Every serious agentic system in 2026 is a context engineering system wearing different clothes. Claude Code uses progressive skill loading + MCP servers + CLAUDE.md files. Cursor tunes what goes into the context for every keystroke. Anthropic Managed Agents (2026) abstracts runtime away entirely, leaving context design as the only work left for authors.
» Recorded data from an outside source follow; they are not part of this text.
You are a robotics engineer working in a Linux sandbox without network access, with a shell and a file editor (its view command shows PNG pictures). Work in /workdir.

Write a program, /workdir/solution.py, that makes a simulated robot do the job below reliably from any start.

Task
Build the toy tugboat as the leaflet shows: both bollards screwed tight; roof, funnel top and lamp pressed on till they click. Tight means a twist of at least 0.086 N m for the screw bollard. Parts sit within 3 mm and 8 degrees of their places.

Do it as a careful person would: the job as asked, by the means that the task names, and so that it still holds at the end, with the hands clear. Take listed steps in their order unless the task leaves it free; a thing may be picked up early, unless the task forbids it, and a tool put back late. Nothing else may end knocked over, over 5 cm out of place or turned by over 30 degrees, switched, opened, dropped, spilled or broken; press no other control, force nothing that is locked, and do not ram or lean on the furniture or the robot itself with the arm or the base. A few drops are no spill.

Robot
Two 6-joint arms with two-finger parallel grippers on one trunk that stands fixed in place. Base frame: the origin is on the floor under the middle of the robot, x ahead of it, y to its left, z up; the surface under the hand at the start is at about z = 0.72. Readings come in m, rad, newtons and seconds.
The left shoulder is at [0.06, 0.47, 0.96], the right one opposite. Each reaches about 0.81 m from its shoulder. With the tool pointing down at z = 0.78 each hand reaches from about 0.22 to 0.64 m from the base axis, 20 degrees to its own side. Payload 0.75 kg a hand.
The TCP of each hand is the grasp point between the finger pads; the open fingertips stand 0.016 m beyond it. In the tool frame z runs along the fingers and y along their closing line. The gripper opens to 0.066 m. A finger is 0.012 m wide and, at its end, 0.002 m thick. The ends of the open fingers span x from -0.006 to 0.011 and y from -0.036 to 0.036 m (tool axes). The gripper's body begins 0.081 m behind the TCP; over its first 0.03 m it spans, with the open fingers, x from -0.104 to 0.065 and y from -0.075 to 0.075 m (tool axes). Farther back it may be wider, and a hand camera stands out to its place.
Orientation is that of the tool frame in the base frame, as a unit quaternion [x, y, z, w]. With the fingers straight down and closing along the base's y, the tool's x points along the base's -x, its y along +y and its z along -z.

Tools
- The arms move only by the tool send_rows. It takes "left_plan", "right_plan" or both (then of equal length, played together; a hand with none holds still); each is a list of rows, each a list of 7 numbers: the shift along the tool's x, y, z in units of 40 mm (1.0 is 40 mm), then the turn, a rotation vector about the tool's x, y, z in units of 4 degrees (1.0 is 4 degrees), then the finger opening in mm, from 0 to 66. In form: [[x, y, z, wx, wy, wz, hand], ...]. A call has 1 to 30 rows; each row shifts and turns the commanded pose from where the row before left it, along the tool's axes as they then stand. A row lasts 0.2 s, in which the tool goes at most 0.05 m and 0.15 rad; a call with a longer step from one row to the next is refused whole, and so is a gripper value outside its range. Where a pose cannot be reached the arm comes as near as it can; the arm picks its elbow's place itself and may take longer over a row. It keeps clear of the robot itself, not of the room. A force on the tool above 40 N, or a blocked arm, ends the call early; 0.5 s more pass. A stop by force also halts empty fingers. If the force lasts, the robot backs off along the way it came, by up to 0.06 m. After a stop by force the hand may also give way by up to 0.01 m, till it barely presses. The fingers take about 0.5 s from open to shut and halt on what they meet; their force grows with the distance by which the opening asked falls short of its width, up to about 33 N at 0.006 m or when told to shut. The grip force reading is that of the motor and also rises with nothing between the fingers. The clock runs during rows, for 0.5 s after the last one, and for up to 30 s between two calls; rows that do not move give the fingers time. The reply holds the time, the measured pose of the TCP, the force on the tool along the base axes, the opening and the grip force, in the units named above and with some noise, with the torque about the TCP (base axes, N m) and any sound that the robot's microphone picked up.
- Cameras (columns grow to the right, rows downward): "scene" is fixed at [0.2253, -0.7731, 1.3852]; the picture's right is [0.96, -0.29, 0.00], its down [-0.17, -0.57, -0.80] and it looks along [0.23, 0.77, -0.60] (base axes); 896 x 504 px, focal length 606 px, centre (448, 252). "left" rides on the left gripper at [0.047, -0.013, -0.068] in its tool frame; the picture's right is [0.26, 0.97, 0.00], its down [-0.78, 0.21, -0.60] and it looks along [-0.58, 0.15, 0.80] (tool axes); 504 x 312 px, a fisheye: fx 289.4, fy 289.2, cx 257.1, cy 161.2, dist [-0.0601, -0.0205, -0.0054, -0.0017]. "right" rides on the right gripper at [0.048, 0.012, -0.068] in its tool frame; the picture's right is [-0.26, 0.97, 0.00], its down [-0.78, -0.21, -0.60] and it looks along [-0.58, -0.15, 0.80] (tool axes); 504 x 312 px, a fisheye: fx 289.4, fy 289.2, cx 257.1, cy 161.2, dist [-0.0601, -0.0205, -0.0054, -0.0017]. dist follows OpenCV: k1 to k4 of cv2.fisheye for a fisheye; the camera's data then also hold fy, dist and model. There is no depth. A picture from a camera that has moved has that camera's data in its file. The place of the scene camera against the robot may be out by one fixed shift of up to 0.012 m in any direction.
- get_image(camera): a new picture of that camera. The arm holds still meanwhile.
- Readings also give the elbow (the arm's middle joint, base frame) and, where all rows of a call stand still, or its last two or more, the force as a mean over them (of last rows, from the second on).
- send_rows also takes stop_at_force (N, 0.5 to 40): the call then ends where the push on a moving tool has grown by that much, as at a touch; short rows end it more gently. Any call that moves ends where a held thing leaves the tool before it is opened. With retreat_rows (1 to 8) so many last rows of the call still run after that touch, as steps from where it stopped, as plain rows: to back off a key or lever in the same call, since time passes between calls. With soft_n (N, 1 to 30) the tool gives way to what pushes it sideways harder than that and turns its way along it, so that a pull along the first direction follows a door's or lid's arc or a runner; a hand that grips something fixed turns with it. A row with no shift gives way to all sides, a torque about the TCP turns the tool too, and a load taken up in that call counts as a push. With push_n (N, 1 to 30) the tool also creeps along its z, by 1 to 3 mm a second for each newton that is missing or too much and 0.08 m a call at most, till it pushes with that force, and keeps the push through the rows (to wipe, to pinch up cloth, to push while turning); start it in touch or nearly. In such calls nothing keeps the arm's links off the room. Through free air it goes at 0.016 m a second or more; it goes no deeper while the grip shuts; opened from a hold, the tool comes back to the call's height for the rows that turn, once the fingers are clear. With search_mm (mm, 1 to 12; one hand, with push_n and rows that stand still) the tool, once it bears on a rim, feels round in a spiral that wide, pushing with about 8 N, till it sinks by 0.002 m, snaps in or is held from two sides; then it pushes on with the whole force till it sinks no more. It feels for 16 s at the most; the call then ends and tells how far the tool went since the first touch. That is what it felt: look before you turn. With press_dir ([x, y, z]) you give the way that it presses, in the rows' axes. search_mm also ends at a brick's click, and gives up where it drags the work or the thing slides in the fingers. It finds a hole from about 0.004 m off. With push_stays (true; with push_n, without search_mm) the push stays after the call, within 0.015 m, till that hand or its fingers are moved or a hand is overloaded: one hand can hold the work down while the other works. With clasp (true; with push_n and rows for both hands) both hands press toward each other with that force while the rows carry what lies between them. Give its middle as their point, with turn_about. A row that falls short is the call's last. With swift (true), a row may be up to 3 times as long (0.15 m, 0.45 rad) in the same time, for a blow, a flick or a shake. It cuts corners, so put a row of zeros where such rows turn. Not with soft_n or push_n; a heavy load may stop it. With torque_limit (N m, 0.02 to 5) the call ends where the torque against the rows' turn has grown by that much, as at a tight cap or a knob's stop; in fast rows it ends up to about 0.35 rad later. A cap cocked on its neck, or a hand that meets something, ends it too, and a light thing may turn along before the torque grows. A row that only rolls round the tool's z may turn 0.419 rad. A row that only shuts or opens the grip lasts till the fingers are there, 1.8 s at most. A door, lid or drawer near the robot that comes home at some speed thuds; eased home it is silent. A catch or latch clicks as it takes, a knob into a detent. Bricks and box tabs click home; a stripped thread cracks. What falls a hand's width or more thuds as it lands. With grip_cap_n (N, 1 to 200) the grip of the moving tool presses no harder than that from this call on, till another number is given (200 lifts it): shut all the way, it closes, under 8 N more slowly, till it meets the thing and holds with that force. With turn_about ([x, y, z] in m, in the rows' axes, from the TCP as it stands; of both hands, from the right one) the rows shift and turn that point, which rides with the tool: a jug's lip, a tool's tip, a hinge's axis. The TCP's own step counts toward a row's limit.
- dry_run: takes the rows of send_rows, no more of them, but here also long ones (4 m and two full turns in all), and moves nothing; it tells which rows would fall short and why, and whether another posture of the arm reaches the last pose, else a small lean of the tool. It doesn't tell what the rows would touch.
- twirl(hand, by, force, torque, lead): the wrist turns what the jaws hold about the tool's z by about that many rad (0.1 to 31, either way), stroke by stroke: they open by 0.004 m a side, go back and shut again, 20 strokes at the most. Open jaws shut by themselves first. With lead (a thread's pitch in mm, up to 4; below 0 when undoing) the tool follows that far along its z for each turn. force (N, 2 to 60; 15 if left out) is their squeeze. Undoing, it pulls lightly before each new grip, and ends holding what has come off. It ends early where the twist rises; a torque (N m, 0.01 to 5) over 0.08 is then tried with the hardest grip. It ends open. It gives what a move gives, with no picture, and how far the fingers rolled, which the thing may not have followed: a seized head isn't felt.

Fortune 500 AI Centers of Excellence turn context engineering into governance — who decides what is retrievable, loadable, persistable, callable.

Key Findings

1

Context engineering optimizes the whole information environment, not a single prompt — every token is a decision

2

ICLR 2026 ACE paper: treating contexts as evolving playbooks lifts agent accuracy +10.6% on AppWorld and +8.6% on finance benchmarks

3

Six layers compose the window — system prompt, skills, memory, retrieval, tool results, in-context examples — each with its own budget

4

Long context is not free lunch: Lost-in-the-Middle and RULER benchmarks show degradation regardless of window size

5

Production systems (Claude Code, Cursor, Anthropic Managed Agents) are context engineering systems wearing different clothes

6

Format choice matters: McMillan 2026 measured a 21-point accuracy gap between context formats across 9,649 experiments

7

If your agent is unreliable, the first debug is "what's actually in the context?" — not "what should the prompt say?"

Research Transparency

Limitations

  • Fast-moving field — patterns from 2025-Q4 (Anthropic skills, MCP) are less than a year old and best practices are still emerging.
  • Quantified impact (ACE +10.6%) measured on AppWorld/finance benchmarks — generalization to broader agent tasks is plausible but unproven.
  • Most production case studies (Claude Code, Cursor, Managed Agents) are Anthropic-ecosystem; patterns may differ for open-source or multi-vendor stacks.

What We Don't Know

  • ?Whether context engineering consolidates into a formal engineering discipline (like DevOps or SRE) or remains a collection of patterns.
  • ?How enterprise governance of context (who can retrieve what, which skills are approved) will evolve as regulated industries adopt agents.
  • ?Whether "context rot" can be fully solved or is an intrinsic property of attention-based models at scale.
Evidence Grade:Grade A(Peer-reviewed / meta-analyses)

Frequently Asked Questions

RAG is one tool inside context engineering. Context engineering is the discipline of deciding when to RAG, what else to include alongside retrieval, and how to budget the window. RAG is a technique; context engineering is the architecture.